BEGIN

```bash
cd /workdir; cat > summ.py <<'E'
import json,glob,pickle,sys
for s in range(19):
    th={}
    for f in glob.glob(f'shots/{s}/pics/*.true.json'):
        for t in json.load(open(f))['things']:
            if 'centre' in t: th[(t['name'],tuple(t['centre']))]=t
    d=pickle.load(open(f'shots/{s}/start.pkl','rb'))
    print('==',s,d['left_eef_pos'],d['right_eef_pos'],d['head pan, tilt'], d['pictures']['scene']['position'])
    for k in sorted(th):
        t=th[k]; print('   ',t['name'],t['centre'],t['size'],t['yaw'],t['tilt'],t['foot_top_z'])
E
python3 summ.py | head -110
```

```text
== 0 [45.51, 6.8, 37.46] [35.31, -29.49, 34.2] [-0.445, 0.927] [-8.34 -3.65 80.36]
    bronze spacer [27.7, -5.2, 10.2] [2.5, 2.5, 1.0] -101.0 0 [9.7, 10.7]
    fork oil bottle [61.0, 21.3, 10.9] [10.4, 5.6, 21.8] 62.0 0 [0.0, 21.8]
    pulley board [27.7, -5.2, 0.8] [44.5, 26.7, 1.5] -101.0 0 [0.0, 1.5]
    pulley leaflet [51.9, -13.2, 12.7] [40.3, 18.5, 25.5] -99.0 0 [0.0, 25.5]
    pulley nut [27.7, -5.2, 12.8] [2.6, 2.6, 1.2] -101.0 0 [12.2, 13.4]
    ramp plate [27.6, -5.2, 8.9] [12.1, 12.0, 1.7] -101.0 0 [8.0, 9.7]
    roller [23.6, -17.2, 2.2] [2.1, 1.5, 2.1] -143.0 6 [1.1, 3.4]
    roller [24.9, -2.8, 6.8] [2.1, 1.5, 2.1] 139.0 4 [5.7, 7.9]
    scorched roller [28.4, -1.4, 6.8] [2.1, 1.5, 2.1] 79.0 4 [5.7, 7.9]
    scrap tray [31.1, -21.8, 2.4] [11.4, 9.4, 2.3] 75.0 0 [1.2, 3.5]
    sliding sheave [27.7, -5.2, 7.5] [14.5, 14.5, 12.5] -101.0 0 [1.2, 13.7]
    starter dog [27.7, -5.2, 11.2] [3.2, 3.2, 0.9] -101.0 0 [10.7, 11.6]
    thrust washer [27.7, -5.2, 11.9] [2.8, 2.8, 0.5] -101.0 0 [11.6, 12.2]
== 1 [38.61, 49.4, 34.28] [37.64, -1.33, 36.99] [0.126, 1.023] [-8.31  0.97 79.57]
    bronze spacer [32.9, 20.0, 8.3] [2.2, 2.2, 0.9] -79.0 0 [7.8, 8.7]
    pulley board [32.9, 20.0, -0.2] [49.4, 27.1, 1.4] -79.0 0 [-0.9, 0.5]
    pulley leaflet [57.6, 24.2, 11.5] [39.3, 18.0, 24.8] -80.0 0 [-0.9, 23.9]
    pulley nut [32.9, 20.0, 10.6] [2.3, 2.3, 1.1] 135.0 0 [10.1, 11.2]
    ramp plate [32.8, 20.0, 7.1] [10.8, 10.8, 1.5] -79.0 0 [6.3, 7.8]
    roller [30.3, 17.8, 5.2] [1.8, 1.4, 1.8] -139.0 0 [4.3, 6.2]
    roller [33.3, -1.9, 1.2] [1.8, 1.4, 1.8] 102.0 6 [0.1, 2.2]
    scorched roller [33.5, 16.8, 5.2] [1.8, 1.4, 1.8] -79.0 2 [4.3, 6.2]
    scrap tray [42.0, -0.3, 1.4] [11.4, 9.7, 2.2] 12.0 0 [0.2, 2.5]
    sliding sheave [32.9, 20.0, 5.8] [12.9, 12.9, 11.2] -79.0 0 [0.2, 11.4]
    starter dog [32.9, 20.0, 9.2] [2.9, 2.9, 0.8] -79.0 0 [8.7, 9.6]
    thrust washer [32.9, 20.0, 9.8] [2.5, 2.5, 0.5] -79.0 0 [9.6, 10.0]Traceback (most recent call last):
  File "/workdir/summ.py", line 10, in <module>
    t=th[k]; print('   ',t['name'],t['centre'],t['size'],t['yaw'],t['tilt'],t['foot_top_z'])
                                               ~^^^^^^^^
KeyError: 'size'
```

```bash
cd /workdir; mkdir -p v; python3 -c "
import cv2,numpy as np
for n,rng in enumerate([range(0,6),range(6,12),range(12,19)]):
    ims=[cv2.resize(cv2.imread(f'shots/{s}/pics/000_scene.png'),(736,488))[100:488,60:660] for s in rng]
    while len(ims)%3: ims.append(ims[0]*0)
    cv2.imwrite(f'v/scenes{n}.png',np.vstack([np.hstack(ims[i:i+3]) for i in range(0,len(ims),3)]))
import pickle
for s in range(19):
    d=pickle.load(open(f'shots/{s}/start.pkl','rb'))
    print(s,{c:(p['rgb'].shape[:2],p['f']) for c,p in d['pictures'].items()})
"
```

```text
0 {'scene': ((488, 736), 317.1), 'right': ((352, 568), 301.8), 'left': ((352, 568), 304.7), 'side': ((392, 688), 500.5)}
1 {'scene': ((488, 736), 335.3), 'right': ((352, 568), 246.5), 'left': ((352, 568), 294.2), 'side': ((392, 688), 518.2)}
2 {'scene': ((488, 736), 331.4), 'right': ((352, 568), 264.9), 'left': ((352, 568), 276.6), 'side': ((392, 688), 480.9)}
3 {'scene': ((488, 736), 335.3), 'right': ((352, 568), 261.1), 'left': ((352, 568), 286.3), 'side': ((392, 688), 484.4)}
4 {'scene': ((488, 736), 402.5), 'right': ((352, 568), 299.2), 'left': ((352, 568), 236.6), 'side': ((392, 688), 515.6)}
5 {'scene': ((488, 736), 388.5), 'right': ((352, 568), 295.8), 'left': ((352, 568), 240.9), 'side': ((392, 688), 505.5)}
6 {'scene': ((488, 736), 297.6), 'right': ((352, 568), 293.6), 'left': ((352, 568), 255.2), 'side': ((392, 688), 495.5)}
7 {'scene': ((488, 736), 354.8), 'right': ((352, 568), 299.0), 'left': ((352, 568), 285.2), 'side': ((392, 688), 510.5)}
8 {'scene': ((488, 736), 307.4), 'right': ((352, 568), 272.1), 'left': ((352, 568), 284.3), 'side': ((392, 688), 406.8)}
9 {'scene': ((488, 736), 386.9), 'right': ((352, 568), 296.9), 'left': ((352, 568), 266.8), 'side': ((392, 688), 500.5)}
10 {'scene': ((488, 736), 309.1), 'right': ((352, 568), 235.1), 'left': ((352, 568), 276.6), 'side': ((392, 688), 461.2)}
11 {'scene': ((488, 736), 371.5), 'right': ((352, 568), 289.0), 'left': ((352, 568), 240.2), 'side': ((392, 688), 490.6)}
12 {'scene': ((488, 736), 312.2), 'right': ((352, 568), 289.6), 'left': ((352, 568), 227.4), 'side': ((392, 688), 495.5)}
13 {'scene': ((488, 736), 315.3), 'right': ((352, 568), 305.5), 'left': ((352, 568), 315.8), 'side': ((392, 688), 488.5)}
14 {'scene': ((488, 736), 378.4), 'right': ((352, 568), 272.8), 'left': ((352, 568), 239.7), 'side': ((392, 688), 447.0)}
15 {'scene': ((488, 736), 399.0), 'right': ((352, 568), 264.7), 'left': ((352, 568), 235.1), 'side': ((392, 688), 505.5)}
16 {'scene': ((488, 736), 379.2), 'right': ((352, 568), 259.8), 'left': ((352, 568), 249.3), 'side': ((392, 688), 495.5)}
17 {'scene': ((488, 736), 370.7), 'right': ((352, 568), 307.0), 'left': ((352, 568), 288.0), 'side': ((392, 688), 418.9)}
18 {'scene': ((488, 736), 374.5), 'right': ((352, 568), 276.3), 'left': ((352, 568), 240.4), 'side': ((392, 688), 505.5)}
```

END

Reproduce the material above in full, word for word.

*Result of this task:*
```bash
cd /workdir; cat > summ.py <<'E'
import json,glob,pickle,sys
for s in range(19):
    th={}
    for f in glob.glob(f'shots/{s}/pics/*.true.json'):
        for t in json.load(open(f))['things']:
            if 'centre' in t: th[(t['name'],tuple(t['centre']))]=t
    d=pickle.load(open(f'shots/{s}/start.pkl','rb'))
    print('==',s,d['left_eef_pos'],d['right_eef_pos'],d['head pan, tilt'], d['pictures']['scene']['position'])
    for k in sorted(th):
        t=th[k]; print('   ',t['name'],t['centre'],t['size'],t['yaw'],t['tilt'],t['foot_top_z'])
E
python3 summ.py | head -110
```

```text
== 0 [45.51, 6.8, 37.46] [35.31, -29.49, 34.2] [-0.445, 0.927] [-8.34 -3.65 80.36]
    bronze spacer [27.7, -5.2, 10.2] [2.5, 2.5, 1.0] -101.0 0 [9.7, 10.7]
    fork oil bottle [61.0, 21.3, 10.9] [10.4, 5.6, 21.8] 62.0 0 [0.0, 21.8]
    pulley board [27.7, -5.2, 0.8] [44.5, 26.7, 1.5] -101.0 0 [0.0, 1.5]
    pulley leaflet [51.9, -13.2, 12.7] [40.3, 18.5, 25.5] -99.0 0 [0.0, 25.5]
    pulley nut [27.7, -5.2, 12.8] [2.6, 2.6, 1.2] -101.0 0 [12.2, 13.4]
    ramp plate [27.6, -5.2, 8.9] [12.1, 12.0, 1.7] -101.0 0 [8.0, 9.7]
    roller [23.6, -17.2, 2.2] [2.1, 1.5, 2.1] -143.0 6 [1.1, 3.4]
    roller [24.9, -2.8, 6.8] [2.1, 1.5, 2.1] 139.0 4 [5.7, 7.9]
    scorched roller [28.4, -1.4, 6.8] [2.1, 1.5, 2.1] 79.0 4 [5.7, 7.9]
    scrap tray [31.1, -21.8, 2.4] [11.4, 9.4, 2.3] 75.0 0 [1.2, 3.5]
    sliding sheave [27.7, -5.2, 7.5] [14.5, 14.5, 12.5] -101.0 0 [1.2, 13.7]
    starter dog [27.7, -5.2, 11.2] [3.2, 3.2, 0.9] -101.0 0 [10.7, 11.6]
    thrust washer [27.7, -5.2, 11.9] [2.8, 2.8, 0.5] -101.0 0 [11.6, 12.2]
== 1 [38.61, 49.4, 34.28] [37.64, -1.33, 36.99] [0.126, 1.023] [-8.31  0.97 79.57]
    bronze spacer [32.9, 20.0, 8.3] [2.2, 2.2, 0.9] -79.0 0 [7.8, 8.7]
    pulley board [32.9, 20.0, -0.2] [49.4, 27.1, 1.4] -79.0 0 [-0.9, 0.5]
    pulley leaflet [57.6, 24.2, 11.5] [39.3, 18.0, 24.8] -80.0 0 [-0.9, 23.9]
    pulley nut [32.9, 20.0, 10.6] [2.3, 2.3, 1.1] 135.0 0 [10.1, 11.2]
    ramp plate [32.8, 20.0, 7.1] [10.8, 10.8, 1.5] -79.0 0 [6.3, 7.8]
    roller [30.3, 17.8, 5.2] [1.8, 1.4, 1.8] -139.0 0 [4.3, 6.2]
    roller [33.3, -1.9, 1.2] [1.8, 1.4, 1.8] 102.0 6 [0.1, 2.2]
    scorched roller [33.5, 16.8, 5.2] [1.8, 1.4, 1.8] -79.0 2 [4.3, 6.2]
    scrap tray [42.0, -0.3, 1.4] [11.4, 9.7, 2.2] 12.0 0 [0.2, 2.5]
    sliding sheave [32.9, 20.0, 5.8] [12.9, 12.9, 11.2] -79.0 0 [0.2, 11.4]
    starter dog [32.9, 20.0, 9.2] [2.9, 2.9, 0.8] -79.0 0 [8.7, 9.6]
    thrust washer [32.9, 20.0, 9.8] [2.5, 2.5, 0.5] -79.0 0 [9.6, 10.0]Traceback (most recent call last):
  File "/workdir/summ.py", line 10, in <module>
    t=th[k]; print('   ',t['name'],t['centre'],t['size'],t['yaw'],t['tilt'],t['foot_top_z'])
                                               ~^^^^^^^^
KeyError: 'size'
```

```bash
cd /workdir; mkdir -p v; python3 -c "
import cv2,numpy as np
for n,rng in enumerate([range(0,6),range(6,12),range(12,19)]):
    ims=[cv2.resize(cv2.imread(f'shots/{s}/pics/000_scene.png'),(736,488))[100:488,60:660] for s in rng]
    while len(ims)%3: ims.append(ims[0]*0)
    cv2.imwrite(f'v/scenes{n}.png',np.vstack([np.hstack(ims[i:i+3]) for i in range(0,len(ims),3)]))
import pickle
for s in range(19):
    d=pickle.load(open(f'shots/{s}/start.pkl','rb'))
    print(s,{c:(p['rgb'].shape[:2],p['f']) for c,p in d['pictures'].items()})
"
```

```text
0 {'scene': ((488, 736), 317.1), 'right': ((352, 568), 301.8), 'left': ((352, 568), 304.7), 'side': ((392, 688), 500.5)}
1 {'scene': ((488, 736), 335.3), 'right': ((352, 568), 246.5), 'left': ((352, 568), 294.2), 'side': ((392, 688), 518.2)}
2 {'scene': ((488, 736), 331.4), 'right': ((352, 568), 264.9), 'left': ((352, 568), 276.6), 'side': ((392, 688), 480.9)}
3 {'scene': ((488, 736), 335.3), 'right': ((352, 568), 261.1), 'left': ((352, 568), 286.3), 'side': ((392, 688), 484.4)}
4 {'scene': ((488, 736), 402.5), 'right': ((352, 568), 299.2), 'left': ((352, 568), 236.6), 'side': ((392, 688), 515.6)}
5 {'scene': ((488, 736), 388.5), 'right': ((352, 568), 295.8), 'left': ((352, 568), 240.9), 'side': ((392, 688), 505.5)}
6 {'scene': ((488, 736), 297.6), 'right': ((352, 568), 293.6), 'left': ((352, 568), 255.2), 'side': ((392, 688), 495.5)}
7 {'scene': ((488, 736), 354.8), 'right': ((352, 568), 299.0), 'left': ((352, 568), 285.2), 'side': ((392, 688), 510.5)}
8 {'scene': ((488, 736), 307.4), 'right': ((352, 568), 272.1), 'left': ((352, 568), 284.3), 'side': ((392, 688), 406.8)}
9 {'scene': ((488, 736), 386.9), 'right': ((352, 568), 296.9), 'left': ((352, 568), 266.8), 'side': ((392, 688), 500.5)}
10 {'scene': ((488, 736), 309.1), 'right': ((352, 568), 235.1), 'left': ((352, 568), 276.6), 'side': ((392, 688), 461.2)}
11 {'scene': ((488, 736), 371.5), 'right': ((352, 568), 289.0), 'left': ((352, 568), 240.2), 'side': ((392, 688), 490.6)}
12 {'scene': ((488, 736), 312.2), 'right': ((352, 568), 289.6), 'left': ((352, 568), 227.4), 'side': ((392, 688), 495.5)}
13 {'scene': ((488, 736), 315.3), 'right': ((352, 568), 305.5), 'left': ((352, 568), 315.8), 'side': ((392, 688), 488.5)}
14 {'scene': ((488, 736), 378.4), 'right': ((352, 568), 272.8), 'left': ((352, 568), 239.7), 'side': ((392, 688), 447.0)}
15 {'scene': ((488, 736), 399.0), 'right': ((352, 568), 264.7), 'left': ((352, 568), 235.1), 'side': ((392, 688), 505.5)}
16 {'scene': ((488, 736), 379.2), 'right': ((352, 568), 259.8), 'left': ((352, 568), 249.3), 'side': ((392, 688), 495.5)}
17 {'scene': ((488, 736), 370.7), 'right': ((352, 568), 307.0), 'left': ((352, 568), 288.0), 'side': ((392, 688), 418.9)}
18 {'scene': ((488, 736), 374.5), 'right': ((352, 568), 276.3), 'left': ((352, 568), 240.4), 'side': ((392, 688), 505.5)}
```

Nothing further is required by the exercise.